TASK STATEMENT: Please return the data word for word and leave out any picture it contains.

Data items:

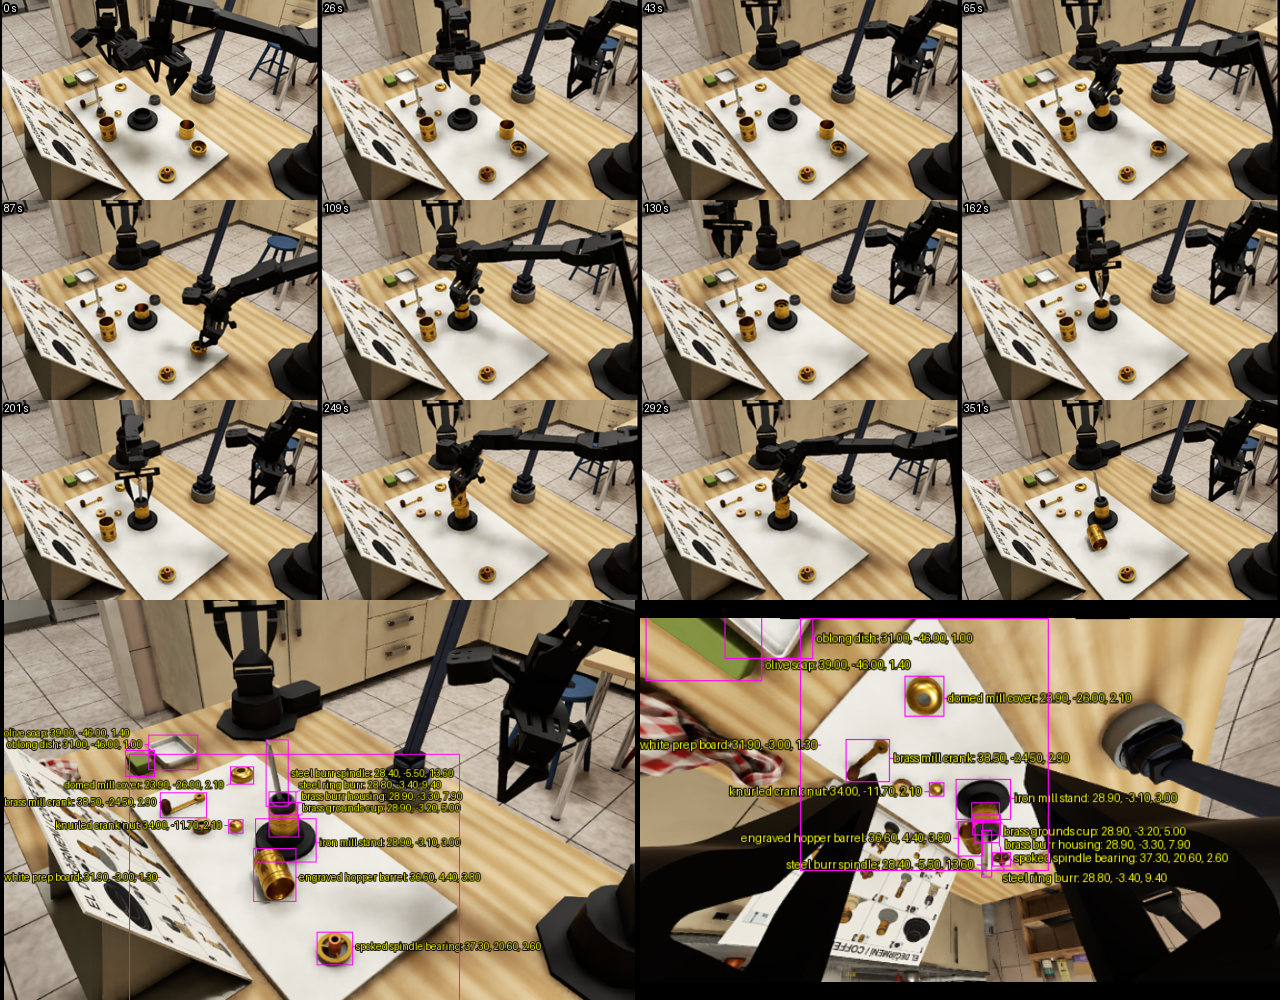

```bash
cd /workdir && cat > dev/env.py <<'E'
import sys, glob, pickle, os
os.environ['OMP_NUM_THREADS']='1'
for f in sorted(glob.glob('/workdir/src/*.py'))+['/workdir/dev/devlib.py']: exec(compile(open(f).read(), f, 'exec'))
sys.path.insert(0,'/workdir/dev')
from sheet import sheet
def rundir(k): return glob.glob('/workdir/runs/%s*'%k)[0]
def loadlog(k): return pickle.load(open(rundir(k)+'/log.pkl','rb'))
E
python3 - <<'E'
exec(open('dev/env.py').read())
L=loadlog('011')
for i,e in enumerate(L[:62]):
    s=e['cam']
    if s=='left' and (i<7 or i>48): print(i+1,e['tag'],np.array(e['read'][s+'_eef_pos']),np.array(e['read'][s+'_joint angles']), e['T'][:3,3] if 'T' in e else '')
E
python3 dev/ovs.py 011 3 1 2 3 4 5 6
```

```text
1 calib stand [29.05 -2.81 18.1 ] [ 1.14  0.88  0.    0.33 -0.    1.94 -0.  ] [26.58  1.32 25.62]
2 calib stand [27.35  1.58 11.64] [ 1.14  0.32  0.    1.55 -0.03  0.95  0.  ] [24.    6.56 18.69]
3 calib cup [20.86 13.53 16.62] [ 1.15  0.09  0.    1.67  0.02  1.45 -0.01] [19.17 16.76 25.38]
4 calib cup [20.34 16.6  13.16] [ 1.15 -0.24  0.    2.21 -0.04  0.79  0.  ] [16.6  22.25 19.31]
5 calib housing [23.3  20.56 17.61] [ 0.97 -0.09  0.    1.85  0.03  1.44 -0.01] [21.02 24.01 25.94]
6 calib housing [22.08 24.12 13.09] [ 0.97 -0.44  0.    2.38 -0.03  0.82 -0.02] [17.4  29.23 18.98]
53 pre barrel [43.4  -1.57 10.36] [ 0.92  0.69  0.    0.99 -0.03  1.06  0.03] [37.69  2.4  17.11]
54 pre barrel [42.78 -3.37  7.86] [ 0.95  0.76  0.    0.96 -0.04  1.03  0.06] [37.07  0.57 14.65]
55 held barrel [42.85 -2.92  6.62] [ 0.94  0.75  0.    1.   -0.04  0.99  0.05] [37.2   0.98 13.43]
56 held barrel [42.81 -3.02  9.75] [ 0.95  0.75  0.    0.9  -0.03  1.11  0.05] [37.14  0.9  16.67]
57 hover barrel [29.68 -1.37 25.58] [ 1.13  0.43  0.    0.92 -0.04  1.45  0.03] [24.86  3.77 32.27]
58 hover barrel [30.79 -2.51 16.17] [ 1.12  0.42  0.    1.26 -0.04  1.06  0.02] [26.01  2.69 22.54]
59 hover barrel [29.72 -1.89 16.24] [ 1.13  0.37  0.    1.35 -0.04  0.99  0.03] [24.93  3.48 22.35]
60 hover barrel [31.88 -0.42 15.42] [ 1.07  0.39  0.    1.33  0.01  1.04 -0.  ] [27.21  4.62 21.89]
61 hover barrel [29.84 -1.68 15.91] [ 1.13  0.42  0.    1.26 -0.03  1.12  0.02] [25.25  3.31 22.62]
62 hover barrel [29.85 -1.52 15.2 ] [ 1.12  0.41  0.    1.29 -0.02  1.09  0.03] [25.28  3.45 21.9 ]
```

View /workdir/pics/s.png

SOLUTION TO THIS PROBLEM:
```bash
cd /workdir && cat > dev/env.py <<'E'
import sys, glob, pickle, os
os.environ['OMP_NUM_THREADS']='1'
for f in sorted(glob.glob('/workdir/src/*.py'))+['/workdir/dev/devlib.py']: exec(compile(open(f).read(), f, 'exec'))
sys.path.insert(0,'/workdir/dev')
from sheet import sheet
def rundir(k): return glob.glob('/workdir/runs/%s*'%k)[0]
def loadlog(k): return pickle.load(open(rundir(k)+'/log.pkl','rb'))
E
python3 - <<'E'
exec(open('dev/env.py').read())
L=loadlog('011')
for i,e in enumerate(L[:62]):
    s=e['cam']
    if s=='left' and (i<7 or i>48): print(i+1,e['tag'],np.array(e['read'][s+'_eef_pos']),np.array(e['read'][s+'_joint angles']), e['T'][:3,3] if 'T' in e else '')
E
python3 dev/ovs.py 011 3 1 2 3 4 5 6
```

```text
1 calib stand [29.05 -2.81 18.1 ] [ 1.14  0.88  0.    0.33 -0.    1.94 -0.  ] [26.58  1.32 25.62]
2 calib stand [27.35  1.58 11.64] [ 1.14  0.32  0.    1.55 -0.03  0.95  0.  ] [24.    6.56 18.69]
3 calib cup [20.86 13.53 16.62] [ 1.15  0.09  0.    1.67  0.02  1.45 -0.01] [19.17 16.76 25.38]
4 calib cup [20.34 16.6  13.16] [ 1.15 -0.24  0.    2.21 -0.04  0.79  0.  ] [16.6  22.25 19.31]
5 calib housing [23.3  20.56 17.61] [ 0.97 -0.09  0.    1.85  0.03  1.44 -0.01] [21.02 24.01 25.94]
6 calib housing [22.08 24.12 13.09] [ 0.97 -0.44  0.    2.38 -0.03  0.82 -0.02] [17.4  29.23 18.98]
53 pre barrel [43.4  -1.57 10.36] [ 0.92  0.69  0.    0.99 -0.03  1.06  0.03] [37.69  2.4  17.11]
54 pre barrel [42.78 -3.37  7.86] [ 0.95  0.76  0.    0.96 -0.04  1.03  0.06] [37.07  0.57 14.65]
55 held barrel [42.85 -2.92  6.62] [ 0.94  0.75  0.    1.   -0.04  0.99  0.05] [37.2   0.98 13.43]
56 held barrel [42.81 -3.02  9.75] [ 0.95  0.75  0.    0.9  -0.03  1.11  0.05] [37.14  0.9  16.67]
57 hover barrel [29.68 -1.37 25.58] [ 1.13  0.43  0.    0.92 -0.04  1.45  0.03] [24.86  3.77 32.27]
58 hover barrel [30.79 -2.51 16.17] [ 1.12  0.42  0.    1.26 -0.04  1.06  0.02] [26.01  2.69 22.54]
59 hover barrel [29.72 -1.89 16.24] [ 1.13  0.37  0.    1.35 -0.04  0.99  0.03] [24.93  3.48 22.35]
60 hover barrel [31.88 -0.42 15.42] [ 1.07  0.39  0.    1.33  0.01  1.04 -0.  ] [27.21  4.62 21.89]
61 hover barrel [29.84 -1.68 15.91] [ 1.13  0.42  0.    1.26 -0.03  1.12  0.02] [25.25  3.31 22.62]
62 hover barrel [29.85 -1.52 15.2 ] [ 1.12  0.41  0.    1.29 -0.02  1.09  0.03] [25.28  3.45 21.9 ]
```

View /workdir/pics/s.png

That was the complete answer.